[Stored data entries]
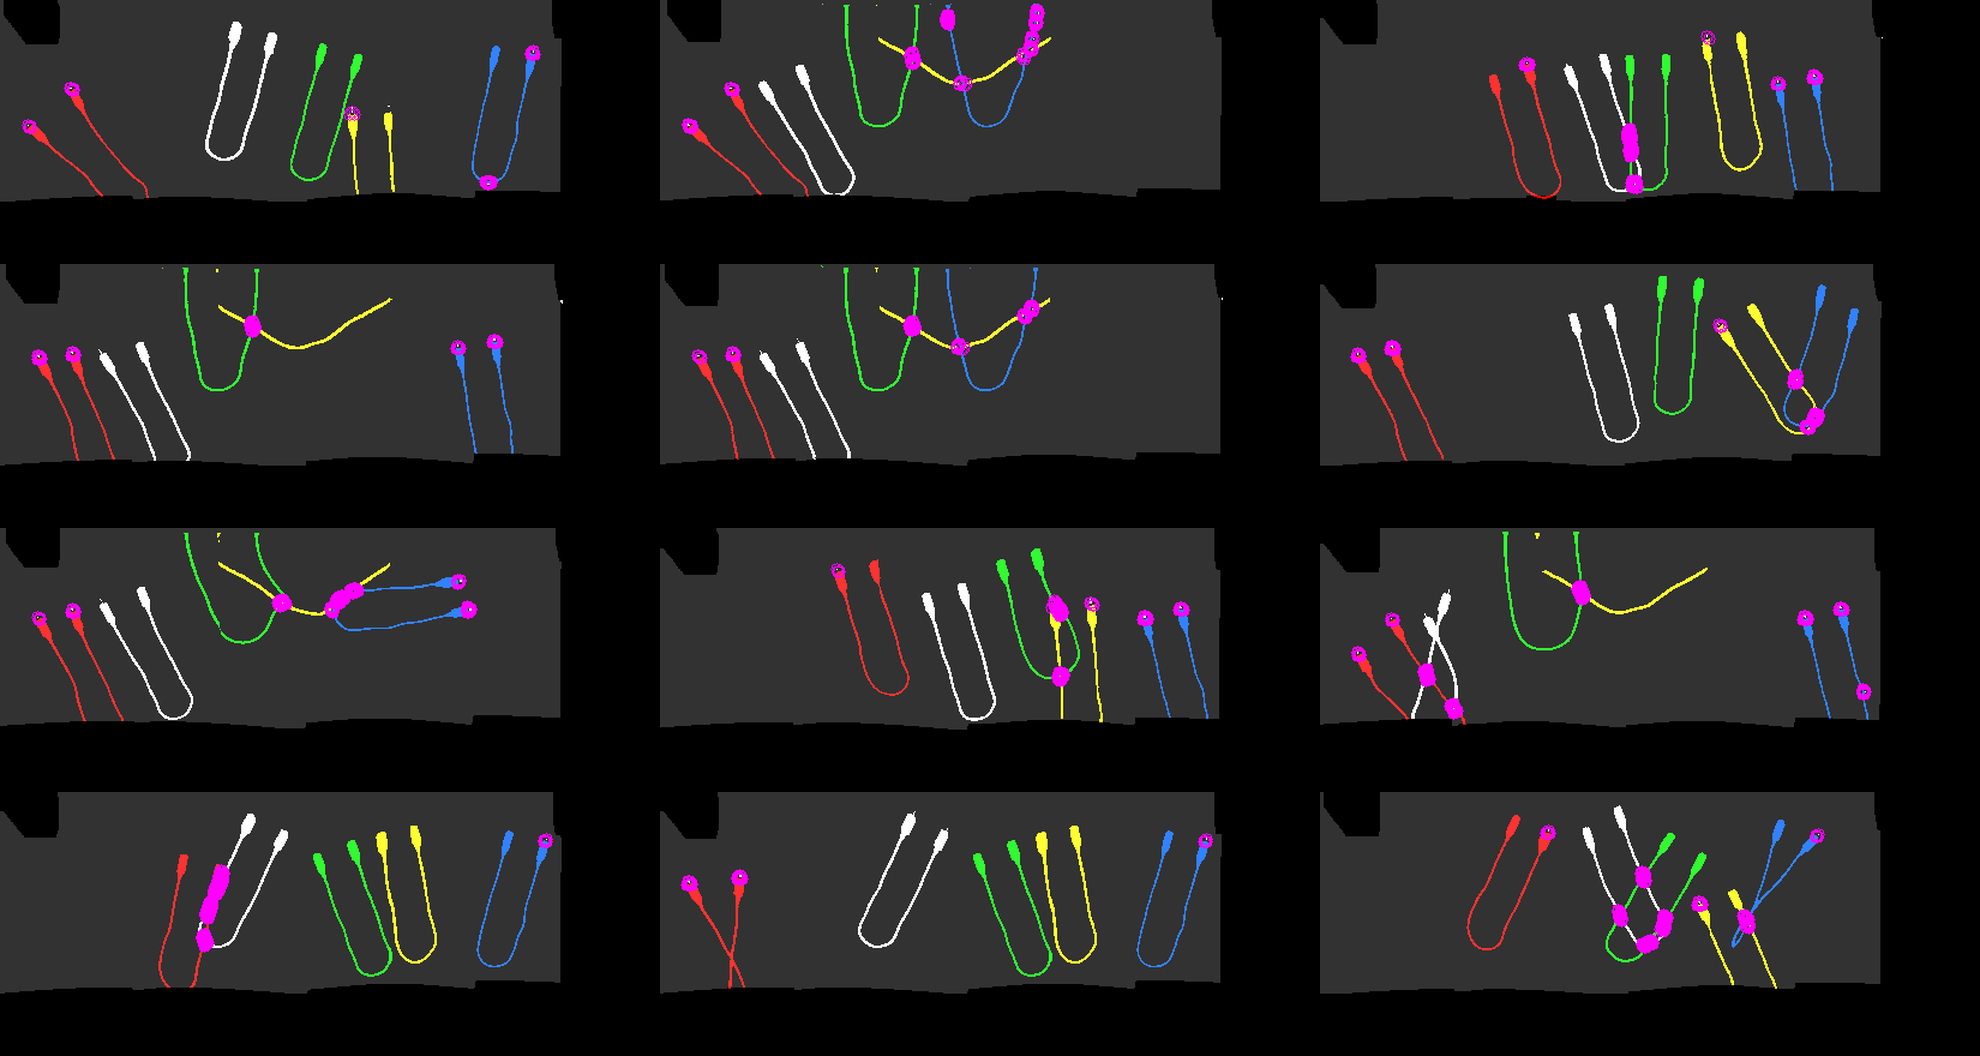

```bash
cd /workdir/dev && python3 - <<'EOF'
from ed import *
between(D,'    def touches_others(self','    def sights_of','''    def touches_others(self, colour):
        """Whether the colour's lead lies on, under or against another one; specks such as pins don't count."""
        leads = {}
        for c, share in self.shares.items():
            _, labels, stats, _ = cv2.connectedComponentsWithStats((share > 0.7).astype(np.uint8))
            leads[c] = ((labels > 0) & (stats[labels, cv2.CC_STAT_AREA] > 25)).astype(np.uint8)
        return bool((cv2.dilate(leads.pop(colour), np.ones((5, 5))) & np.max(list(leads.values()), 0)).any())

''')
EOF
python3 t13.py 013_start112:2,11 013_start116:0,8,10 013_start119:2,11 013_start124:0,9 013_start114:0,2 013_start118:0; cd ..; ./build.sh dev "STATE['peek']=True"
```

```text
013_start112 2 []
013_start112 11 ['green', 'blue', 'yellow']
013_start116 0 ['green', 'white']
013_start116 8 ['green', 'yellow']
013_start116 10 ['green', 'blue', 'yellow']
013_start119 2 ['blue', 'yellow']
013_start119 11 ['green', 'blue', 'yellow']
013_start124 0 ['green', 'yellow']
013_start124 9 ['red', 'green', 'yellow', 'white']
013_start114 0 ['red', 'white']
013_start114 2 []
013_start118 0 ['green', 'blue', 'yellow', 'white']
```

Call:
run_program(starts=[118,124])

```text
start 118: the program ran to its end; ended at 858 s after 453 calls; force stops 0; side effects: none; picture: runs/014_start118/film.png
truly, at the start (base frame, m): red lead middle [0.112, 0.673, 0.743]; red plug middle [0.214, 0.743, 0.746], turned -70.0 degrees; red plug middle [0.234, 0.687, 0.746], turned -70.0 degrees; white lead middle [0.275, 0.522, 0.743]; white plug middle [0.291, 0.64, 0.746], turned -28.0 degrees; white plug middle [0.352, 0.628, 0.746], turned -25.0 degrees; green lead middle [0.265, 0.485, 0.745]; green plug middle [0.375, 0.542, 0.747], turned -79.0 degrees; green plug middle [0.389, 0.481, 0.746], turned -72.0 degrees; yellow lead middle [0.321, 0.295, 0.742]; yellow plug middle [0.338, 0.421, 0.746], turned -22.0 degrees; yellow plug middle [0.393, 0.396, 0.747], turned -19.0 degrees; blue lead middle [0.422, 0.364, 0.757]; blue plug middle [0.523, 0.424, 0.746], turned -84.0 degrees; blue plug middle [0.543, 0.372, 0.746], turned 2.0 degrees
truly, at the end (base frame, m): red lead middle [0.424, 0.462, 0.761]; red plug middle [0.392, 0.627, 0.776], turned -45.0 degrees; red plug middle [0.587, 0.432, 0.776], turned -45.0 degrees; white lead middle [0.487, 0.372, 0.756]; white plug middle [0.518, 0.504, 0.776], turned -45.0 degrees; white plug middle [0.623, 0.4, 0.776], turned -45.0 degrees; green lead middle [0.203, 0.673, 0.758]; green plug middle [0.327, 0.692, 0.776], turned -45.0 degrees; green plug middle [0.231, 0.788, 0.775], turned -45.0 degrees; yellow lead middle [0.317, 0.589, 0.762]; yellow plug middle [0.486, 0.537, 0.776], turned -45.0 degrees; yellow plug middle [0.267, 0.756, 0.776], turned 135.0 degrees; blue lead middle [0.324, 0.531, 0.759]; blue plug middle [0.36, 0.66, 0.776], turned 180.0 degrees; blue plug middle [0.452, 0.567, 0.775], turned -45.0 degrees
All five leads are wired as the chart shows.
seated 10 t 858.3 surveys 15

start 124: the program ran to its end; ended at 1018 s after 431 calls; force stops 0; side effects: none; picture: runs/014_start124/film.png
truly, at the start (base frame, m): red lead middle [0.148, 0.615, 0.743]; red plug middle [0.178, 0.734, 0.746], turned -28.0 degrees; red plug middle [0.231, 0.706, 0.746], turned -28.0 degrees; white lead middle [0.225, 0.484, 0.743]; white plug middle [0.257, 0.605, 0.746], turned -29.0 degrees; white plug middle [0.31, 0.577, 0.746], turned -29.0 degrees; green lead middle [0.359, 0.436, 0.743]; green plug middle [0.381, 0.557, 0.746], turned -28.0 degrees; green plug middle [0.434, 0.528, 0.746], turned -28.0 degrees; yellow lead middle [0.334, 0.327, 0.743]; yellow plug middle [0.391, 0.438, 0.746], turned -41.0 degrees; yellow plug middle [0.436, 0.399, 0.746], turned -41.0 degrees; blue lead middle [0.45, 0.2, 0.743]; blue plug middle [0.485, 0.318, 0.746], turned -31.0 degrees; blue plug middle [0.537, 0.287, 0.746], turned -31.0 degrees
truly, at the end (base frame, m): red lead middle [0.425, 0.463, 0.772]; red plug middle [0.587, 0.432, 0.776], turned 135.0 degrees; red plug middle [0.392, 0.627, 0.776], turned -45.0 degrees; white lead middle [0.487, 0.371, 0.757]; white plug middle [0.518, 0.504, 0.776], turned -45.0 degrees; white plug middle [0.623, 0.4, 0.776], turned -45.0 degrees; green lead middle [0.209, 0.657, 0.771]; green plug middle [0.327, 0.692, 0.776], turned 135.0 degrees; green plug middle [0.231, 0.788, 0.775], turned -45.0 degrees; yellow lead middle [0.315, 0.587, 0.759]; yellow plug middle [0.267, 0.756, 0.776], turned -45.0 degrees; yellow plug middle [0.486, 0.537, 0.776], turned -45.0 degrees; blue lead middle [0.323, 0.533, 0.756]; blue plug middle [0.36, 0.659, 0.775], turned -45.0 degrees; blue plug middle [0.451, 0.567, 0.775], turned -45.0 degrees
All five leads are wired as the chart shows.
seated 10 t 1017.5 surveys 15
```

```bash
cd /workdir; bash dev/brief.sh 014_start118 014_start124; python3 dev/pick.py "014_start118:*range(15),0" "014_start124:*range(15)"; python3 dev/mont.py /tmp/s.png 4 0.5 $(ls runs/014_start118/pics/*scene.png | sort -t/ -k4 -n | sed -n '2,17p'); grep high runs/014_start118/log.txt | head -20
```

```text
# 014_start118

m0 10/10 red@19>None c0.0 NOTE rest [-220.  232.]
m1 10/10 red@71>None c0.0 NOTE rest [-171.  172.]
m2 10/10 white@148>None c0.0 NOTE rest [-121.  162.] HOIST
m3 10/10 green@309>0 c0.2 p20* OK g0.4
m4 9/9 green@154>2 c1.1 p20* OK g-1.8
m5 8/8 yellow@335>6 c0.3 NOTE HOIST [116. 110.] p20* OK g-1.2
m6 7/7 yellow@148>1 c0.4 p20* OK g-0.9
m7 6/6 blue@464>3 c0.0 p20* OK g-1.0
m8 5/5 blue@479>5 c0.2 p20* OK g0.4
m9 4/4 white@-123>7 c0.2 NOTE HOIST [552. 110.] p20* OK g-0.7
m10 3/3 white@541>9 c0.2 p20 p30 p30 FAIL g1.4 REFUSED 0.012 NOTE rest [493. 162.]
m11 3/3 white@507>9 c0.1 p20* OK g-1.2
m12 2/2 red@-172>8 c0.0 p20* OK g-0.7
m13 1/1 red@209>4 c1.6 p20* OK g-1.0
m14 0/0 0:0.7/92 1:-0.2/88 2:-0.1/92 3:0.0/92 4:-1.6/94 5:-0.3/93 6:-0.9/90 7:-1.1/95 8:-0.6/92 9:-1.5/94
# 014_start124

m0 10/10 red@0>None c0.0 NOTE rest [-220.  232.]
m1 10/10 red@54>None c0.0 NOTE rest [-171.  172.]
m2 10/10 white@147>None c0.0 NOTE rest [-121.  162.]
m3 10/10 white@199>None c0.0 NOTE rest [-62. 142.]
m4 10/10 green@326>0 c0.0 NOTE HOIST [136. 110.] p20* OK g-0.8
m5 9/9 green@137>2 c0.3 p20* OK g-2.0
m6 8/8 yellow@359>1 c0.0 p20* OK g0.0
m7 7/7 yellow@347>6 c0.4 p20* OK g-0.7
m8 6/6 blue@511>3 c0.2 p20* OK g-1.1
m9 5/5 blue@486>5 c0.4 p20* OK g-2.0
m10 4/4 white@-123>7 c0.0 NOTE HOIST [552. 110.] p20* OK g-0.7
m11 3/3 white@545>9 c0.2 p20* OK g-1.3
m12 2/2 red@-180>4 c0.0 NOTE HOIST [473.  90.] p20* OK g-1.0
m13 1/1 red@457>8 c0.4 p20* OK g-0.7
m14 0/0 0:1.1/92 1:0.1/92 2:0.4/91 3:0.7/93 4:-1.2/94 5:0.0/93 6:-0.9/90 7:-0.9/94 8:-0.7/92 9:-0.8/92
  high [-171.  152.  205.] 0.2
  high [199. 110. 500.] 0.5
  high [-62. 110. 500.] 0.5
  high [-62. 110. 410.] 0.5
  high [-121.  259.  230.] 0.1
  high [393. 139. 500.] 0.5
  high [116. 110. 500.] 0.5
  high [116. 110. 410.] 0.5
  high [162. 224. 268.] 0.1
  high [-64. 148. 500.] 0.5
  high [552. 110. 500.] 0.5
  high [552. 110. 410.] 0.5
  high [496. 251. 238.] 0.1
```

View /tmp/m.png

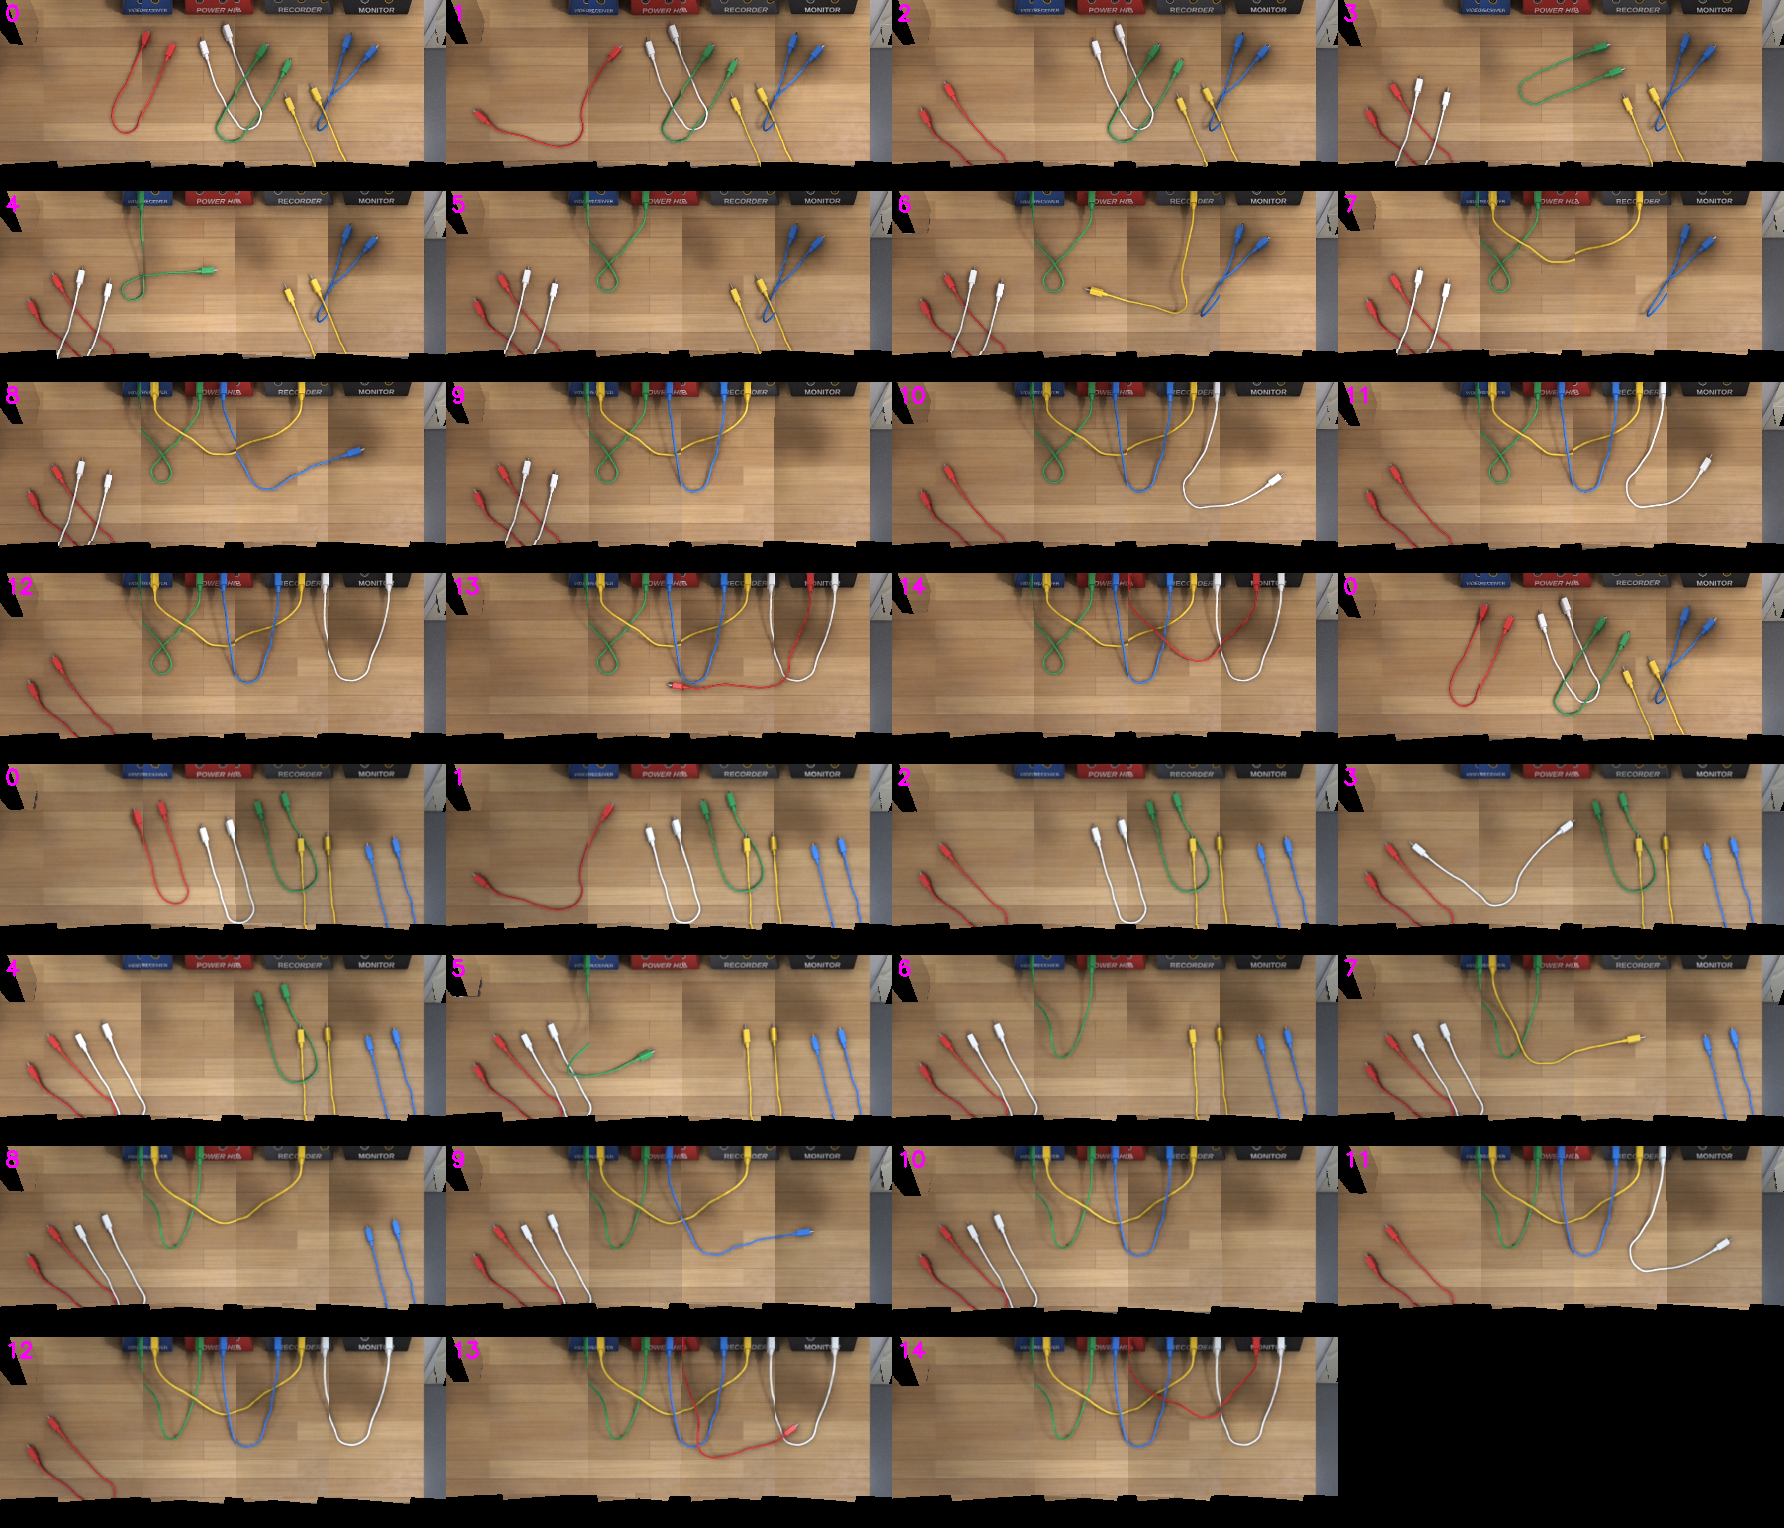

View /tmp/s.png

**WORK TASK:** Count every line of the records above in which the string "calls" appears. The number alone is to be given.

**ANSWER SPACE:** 2